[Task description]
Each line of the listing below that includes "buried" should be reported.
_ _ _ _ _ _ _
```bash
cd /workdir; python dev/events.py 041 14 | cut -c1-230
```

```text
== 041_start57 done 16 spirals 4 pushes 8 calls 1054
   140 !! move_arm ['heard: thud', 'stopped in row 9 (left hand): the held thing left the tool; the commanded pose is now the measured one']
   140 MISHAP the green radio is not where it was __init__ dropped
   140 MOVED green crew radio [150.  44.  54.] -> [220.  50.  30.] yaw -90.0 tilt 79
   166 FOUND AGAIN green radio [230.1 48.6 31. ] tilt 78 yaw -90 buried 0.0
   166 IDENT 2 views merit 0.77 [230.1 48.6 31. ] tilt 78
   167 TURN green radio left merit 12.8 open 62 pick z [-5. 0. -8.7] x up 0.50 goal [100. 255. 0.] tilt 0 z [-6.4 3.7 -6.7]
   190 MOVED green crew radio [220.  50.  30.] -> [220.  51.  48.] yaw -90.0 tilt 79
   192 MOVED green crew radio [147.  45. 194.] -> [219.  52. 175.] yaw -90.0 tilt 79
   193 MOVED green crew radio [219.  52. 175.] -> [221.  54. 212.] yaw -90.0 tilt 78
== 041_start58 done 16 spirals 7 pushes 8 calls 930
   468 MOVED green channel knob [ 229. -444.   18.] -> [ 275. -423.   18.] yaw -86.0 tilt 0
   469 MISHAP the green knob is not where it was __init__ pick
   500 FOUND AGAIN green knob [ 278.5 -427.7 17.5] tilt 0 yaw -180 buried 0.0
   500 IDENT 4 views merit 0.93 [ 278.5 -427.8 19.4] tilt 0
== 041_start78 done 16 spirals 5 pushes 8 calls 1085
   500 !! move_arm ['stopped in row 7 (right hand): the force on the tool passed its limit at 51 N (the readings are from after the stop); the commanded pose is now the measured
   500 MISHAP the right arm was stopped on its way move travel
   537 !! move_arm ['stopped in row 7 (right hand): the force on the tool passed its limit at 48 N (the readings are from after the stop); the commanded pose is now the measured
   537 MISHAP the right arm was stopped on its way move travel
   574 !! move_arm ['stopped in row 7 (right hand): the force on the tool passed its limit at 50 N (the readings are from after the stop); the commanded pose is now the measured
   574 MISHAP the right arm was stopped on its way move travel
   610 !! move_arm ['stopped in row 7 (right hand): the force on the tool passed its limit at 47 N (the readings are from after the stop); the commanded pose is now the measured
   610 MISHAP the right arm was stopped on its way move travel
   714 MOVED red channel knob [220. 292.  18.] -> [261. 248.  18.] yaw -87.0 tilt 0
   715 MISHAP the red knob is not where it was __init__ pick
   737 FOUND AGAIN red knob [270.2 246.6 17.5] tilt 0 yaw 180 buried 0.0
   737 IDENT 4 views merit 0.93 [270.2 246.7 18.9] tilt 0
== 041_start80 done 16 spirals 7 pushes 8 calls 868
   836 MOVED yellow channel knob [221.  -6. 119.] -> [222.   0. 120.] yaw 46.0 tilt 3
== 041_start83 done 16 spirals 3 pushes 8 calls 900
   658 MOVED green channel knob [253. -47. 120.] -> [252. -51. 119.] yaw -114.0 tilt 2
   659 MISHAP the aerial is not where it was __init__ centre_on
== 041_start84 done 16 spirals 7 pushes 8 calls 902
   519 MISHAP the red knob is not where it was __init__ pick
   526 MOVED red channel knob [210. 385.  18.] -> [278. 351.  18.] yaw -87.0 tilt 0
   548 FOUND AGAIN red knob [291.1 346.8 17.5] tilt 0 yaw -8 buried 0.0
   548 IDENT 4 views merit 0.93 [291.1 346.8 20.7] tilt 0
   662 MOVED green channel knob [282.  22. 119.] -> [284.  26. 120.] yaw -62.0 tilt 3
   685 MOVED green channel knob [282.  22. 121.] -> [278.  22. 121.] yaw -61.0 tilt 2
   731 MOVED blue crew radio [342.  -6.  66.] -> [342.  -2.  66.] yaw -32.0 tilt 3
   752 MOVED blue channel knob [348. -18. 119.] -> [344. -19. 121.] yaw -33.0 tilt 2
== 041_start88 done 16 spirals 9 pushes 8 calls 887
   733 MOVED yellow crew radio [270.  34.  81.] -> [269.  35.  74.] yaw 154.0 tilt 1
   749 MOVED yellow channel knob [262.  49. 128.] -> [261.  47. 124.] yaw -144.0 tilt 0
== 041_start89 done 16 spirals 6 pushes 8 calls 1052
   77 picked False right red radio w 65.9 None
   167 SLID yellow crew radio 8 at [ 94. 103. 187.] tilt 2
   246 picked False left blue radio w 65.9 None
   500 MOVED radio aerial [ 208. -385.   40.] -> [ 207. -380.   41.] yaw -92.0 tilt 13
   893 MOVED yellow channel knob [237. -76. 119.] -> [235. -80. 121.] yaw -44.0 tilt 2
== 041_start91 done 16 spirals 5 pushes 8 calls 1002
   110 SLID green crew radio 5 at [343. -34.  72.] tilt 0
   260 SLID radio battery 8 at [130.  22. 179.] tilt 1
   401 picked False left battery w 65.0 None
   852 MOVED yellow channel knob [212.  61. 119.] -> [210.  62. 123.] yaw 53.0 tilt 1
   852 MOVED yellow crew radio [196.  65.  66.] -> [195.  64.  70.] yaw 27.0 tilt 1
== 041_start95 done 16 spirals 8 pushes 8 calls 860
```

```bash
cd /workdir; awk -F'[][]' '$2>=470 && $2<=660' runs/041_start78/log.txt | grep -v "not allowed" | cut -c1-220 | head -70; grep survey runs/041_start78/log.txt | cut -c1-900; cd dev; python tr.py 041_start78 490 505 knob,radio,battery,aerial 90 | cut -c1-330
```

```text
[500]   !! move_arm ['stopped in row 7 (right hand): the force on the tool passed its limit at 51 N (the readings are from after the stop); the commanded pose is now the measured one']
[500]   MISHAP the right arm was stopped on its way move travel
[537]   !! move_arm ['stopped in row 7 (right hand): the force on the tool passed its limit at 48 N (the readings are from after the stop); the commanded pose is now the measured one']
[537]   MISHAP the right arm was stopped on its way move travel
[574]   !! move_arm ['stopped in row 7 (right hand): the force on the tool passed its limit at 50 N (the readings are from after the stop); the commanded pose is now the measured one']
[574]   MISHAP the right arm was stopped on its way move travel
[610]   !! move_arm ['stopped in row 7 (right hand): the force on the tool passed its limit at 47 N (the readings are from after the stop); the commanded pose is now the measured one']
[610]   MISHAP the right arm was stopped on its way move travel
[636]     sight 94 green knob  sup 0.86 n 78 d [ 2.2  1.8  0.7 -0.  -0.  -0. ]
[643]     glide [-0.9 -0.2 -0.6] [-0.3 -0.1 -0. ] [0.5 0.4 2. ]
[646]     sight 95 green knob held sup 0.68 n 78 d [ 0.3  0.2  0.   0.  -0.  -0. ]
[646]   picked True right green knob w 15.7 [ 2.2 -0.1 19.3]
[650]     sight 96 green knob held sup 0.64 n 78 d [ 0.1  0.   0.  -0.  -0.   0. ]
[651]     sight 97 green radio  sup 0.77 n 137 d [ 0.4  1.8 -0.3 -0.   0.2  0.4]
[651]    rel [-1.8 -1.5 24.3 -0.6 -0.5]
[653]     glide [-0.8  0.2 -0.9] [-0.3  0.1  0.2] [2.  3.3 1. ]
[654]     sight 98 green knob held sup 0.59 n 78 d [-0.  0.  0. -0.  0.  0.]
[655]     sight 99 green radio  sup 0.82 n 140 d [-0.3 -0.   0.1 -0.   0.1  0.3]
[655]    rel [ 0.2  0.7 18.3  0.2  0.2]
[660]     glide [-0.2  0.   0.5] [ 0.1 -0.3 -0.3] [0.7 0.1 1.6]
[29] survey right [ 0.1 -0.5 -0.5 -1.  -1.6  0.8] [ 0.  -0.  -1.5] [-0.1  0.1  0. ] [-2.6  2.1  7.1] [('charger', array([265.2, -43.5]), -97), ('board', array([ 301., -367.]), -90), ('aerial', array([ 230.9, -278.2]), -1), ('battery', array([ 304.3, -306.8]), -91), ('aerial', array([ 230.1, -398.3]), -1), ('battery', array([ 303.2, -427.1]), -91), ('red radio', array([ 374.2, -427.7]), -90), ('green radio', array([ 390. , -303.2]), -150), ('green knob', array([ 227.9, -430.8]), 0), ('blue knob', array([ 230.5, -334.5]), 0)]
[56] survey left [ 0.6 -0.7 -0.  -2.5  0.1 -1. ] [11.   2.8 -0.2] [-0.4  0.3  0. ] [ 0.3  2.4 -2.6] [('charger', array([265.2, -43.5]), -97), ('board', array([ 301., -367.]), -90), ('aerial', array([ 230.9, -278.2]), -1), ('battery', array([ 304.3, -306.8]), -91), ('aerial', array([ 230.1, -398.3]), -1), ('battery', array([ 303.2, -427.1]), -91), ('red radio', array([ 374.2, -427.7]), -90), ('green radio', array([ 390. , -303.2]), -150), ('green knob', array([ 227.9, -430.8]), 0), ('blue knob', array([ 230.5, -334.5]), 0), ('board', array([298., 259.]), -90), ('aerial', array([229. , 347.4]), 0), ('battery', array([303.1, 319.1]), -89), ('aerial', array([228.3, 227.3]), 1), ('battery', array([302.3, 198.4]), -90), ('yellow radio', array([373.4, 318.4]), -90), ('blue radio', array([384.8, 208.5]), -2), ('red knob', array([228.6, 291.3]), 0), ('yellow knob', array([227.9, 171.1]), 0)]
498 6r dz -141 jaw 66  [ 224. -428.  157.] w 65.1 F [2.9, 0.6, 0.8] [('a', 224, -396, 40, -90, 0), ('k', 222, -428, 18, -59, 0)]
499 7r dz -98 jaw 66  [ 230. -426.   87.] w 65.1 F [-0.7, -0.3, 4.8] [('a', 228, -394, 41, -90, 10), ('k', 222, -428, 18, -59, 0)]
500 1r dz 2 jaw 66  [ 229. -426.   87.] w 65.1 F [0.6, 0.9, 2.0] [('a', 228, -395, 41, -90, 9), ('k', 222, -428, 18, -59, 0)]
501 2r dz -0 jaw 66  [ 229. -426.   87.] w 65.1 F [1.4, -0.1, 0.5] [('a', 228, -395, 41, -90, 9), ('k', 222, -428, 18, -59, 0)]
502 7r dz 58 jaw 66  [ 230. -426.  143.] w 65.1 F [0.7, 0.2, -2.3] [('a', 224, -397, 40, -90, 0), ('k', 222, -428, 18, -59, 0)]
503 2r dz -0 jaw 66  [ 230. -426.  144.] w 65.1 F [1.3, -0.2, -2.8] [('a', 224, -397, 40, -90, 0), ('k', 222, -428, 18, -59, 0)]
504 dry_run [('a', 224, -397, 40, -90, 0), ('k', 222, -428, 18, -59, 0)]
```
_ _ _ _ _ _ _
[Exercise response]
   166 FOUND AGAIN green radio [230.1 48.6 31. ] tilt 78 yaw -90 buried 0.0
   500 FOUND AGAIN green knob [ 278.5 -427.7 17.5] tilt 0 yaw -180 buried 0.0
   737 FOUND AGAIN red knob [270.2 246.6 17.5] tilt 0 yaw 180 buried 0.0
   548 FOUND AGAIN red knob [291.1 346.8 17.5] tilt 0 yaw -8 buried 0.0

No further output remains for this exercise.